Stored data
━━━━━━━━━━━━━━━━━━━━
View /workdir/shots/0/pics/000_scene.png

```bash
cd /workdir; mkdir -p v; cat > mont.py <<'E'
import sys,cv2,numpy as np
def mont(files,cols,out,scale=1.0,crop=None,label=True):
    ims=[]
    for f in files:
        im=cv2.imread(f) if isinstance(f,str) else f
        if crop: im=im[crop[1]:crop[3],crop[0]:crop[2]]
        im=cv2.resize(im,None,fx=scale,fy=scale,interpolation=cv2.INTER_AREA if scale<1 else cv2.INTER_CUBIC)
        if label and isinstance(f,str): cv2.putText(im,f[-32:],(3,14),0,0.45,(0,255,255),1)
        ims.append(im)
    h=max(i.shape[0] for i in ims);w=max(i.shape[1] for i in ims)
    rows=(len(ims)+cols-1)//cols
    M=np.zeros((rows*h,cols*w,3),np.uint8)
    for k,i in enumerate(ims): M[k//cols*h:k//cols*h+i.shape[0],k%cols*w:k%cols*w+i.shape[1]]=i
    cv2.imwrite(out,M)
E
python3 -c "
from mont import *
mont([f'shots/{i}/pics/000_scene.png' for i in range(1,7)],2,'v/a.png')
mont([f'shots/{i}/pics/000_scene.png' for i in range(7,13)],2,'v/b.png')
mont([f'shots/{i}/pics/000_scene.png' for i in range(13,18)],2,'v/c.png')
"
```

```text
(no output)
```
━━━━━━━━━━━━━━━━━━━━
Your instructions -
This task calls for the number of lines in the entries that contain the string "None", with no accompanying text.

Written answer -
2